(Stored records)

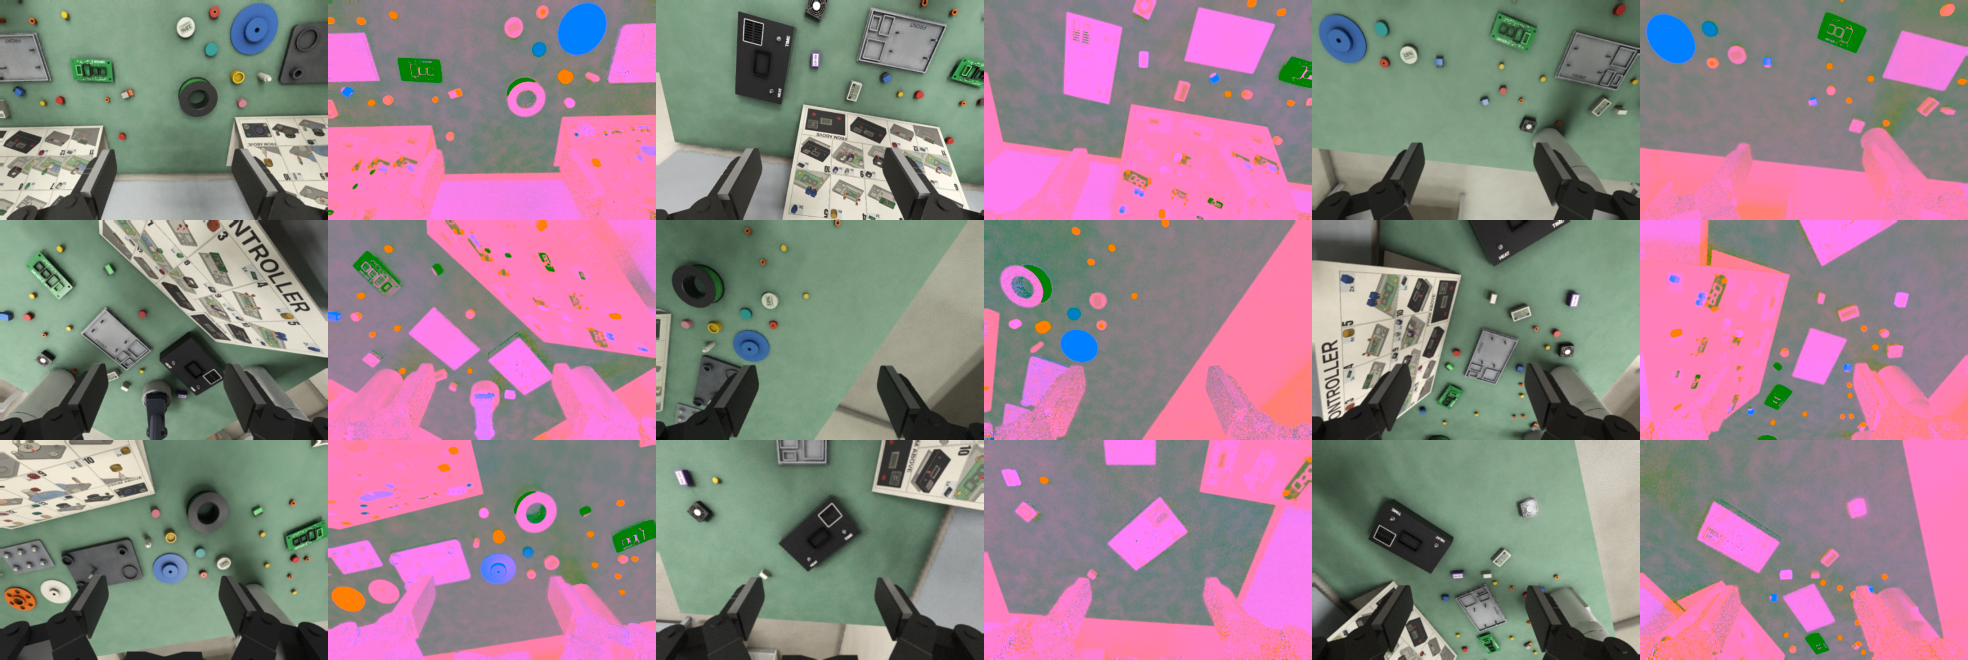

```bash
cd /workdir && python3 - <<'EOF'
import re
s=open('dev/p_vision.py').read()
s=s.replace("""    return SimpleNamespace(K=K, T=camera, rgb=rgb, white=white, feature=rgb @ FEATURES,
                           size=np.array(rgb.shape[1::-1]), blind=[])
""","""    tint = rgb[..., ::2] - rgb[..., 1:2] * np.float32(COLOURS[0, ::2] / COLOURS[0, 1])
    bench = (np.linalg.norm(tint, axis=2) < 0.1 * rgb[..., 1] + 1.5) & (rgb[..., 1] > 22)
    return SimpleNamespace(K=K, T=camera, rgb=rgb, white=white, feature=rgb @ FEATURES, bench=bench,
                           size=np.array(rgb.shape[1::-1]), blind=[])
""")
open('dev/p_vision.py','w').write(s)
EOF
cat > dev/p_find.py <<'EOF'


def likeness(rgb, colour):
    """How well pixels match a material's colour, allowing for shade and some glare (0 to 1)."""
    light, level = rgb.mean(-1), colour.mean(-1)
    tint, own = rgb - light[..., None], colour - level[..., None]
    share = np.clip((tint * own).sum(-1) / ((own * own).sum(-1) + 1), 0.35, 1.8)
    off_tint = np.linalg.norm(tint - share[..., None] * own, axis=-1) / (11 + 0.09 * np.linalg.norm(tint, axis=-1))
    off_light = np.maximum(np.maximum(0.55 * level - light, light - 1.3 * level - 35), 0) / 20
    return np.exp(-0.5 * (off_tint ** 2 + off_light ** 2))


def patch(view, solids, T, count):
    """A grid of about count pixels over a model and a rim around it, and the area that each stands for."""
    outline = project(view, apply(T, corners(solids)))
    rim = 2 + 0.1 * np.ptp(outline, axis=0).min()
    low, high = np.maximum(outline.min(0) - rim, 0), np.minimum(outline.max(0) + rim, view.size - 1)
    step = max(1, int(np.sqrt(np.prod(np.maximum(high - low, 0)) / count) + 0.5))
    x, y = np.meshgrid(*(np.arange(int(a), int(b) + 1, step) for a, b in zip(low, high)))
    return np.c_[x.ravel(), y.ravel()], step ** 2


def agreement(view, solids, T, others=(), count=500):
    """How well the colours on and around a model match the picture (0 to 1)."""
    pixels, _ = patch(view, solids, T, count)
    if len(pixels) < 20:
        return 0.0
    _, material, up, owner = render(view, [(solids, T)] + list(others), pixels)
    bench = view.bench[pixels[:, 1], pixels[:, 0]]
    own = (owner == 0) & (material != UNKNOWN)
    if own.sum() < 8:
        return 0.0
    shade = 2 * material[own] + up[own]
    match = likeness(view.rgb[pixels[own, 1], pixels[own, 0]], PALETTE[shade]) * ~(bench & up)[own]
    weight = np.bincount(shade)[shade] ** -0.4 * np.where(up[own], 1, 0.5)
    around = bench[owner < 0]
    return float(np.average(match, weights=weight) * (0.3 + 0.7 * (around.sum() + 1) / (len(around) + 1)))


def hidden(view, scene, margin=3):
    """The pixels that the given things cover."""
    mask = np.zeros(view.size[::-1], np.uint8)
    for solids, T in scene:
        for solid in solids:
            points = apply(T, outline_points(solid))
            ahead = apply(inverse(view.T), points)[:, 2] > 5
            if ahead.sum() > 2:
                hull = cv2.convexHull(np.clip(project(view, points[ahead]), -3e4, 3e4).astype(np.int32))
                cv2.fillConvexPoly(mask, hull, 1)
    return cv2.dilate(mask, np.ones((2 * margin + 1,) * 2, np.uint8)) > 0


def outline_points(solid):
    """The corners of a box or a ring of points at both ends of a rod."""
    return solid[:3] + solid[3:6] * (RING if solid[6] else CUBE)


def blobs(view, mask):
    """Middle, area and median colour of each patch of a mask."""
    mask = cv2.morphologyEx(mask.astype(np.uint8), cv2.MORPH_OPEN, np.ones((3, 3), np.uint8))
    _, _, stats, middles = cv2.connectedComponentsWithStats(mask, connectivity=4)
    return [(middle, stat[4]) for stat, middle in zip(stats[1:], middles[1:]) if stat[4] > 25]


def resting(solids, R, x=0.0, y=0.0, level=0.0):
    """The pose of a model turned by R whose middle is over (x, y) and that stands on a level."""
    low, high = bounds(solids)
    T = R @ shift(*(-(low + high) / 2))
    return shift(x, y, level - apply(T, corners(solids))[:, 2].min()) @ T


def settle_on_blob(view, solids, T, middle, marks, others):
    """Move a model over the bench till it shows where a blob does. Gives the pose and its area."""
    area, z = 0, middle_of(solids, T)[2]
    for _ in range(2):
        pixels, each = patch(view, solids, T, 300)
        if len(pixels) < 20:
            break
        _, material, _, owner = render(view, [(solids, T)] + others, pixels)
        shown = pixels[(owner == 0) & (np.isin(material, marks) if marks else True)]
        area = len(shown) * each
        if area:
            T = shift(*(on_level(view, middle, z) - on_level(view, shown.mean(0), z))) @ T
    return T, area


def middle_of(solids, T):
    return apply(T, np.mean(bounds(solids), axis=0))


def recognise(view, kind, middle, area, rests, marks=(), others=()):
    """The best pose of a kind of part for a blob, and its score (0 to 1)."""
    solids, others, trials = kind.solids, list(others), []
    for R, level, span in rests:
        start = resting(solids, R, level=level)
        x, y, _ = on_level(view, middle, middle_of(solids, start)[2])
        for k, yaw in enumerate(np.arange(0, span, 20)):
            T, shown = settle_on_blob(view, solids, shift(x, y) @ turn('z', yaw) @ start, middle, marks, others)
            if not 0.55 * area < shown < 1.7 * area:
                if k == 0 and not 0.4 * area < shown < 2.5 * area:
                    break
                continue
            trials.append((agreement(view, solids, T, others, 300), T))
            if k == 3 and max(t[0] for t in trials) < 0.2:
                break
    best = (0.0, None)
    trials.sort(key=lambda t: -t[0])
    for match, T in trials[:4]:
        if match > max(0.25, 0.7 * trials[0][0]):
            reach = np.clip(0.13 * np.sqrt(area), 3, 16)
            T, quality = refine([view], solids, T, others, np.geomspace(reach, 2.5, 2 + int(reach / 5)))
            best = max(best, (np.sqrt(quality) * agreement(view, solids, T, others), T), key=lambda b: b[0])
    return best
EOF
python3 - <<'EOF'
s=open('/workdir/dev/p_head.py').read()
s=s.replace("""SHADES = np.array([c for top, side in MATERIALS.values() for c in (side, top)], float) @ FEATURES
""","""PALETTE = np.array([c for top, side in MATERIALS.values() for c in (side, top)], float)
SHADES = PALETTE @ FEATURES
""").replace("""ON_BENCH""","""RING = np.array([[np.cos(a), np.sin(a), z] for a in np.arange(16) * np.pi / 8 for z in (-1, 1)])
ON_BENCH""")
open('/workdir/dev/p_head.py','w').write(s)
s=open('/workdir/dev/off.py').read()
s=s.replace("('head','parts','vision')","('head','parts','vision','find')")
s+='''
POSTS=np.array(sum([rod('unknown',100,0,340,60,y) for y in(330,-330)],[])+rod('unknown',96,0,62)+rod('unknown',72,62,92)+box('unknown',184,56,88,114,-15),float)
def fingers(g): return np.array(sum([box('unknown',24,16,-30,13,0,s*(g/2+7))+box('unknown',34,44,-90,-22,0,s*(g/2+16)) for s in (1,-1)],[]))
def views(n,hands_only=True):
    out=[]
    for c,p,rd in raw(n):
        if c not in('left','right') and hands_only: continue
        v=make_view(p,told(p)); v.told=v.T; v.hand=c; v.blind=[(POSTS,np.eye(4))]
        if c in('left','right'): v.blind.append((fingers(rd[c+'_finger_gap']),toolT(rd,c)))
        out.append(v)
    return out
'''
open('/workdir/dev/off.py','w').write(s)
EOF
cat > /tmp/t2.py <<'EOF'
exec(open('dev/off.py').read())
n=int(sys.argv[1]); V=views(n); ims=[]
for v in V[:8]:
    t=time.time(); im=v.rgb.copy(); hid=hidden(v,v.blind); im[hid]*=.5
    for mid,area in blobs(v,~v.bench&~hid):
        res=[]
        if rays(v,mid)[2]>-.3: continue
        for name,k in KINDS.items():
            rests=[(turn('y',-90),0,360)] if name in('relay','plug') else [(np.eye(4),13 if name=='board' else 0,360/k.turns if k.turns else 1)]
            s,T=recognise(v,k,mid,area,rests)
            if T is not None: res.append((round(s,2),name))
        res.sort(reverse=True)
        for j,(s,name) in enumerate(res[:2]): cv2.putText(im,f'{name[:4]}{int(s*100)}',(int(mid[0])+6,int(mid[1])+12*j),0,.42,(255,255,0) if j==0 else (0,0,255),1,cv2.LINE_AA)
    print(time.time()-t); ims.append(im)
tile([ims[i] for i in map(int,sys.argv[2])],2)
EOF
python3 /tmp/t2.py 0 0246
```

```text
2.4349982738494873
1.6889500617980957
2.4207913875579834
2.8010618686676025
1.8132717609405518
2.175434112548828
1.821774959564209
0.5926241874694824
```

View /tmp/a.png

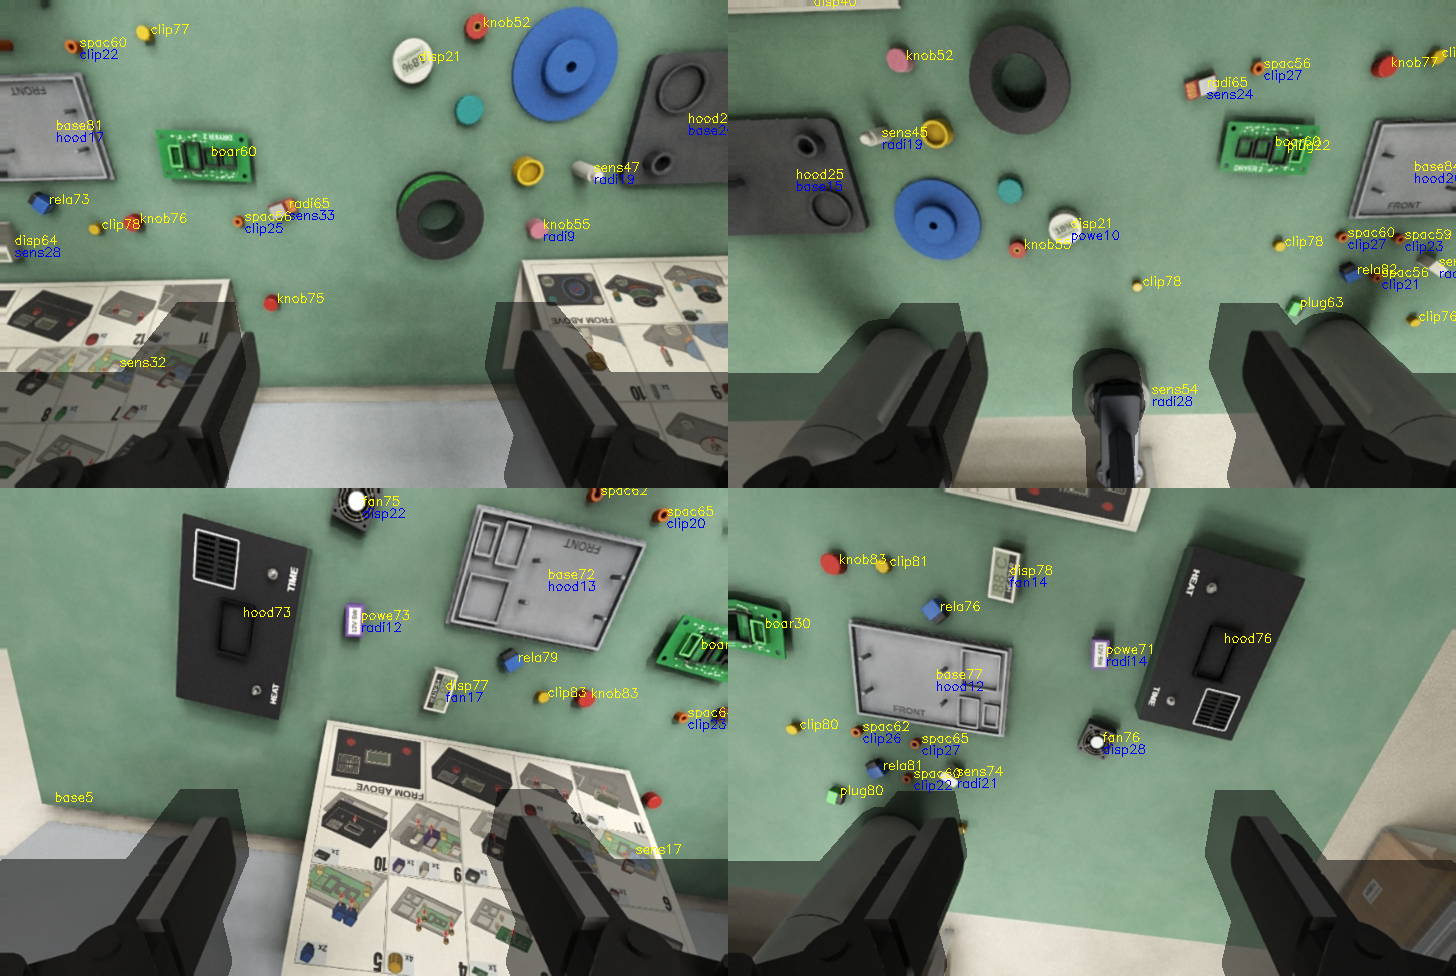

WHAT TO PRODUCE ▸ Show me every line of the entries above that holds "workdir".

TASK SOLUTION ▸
cd /workdir && python3 - <<'EOF'
s=open('/workdir/dev/p_head.py').read()
open('/workdir/dev/p_head.py','w').write(s)
s=open('/workdir/dev/off.py').read()
open('/workdir/dev/off.py','w').write(s)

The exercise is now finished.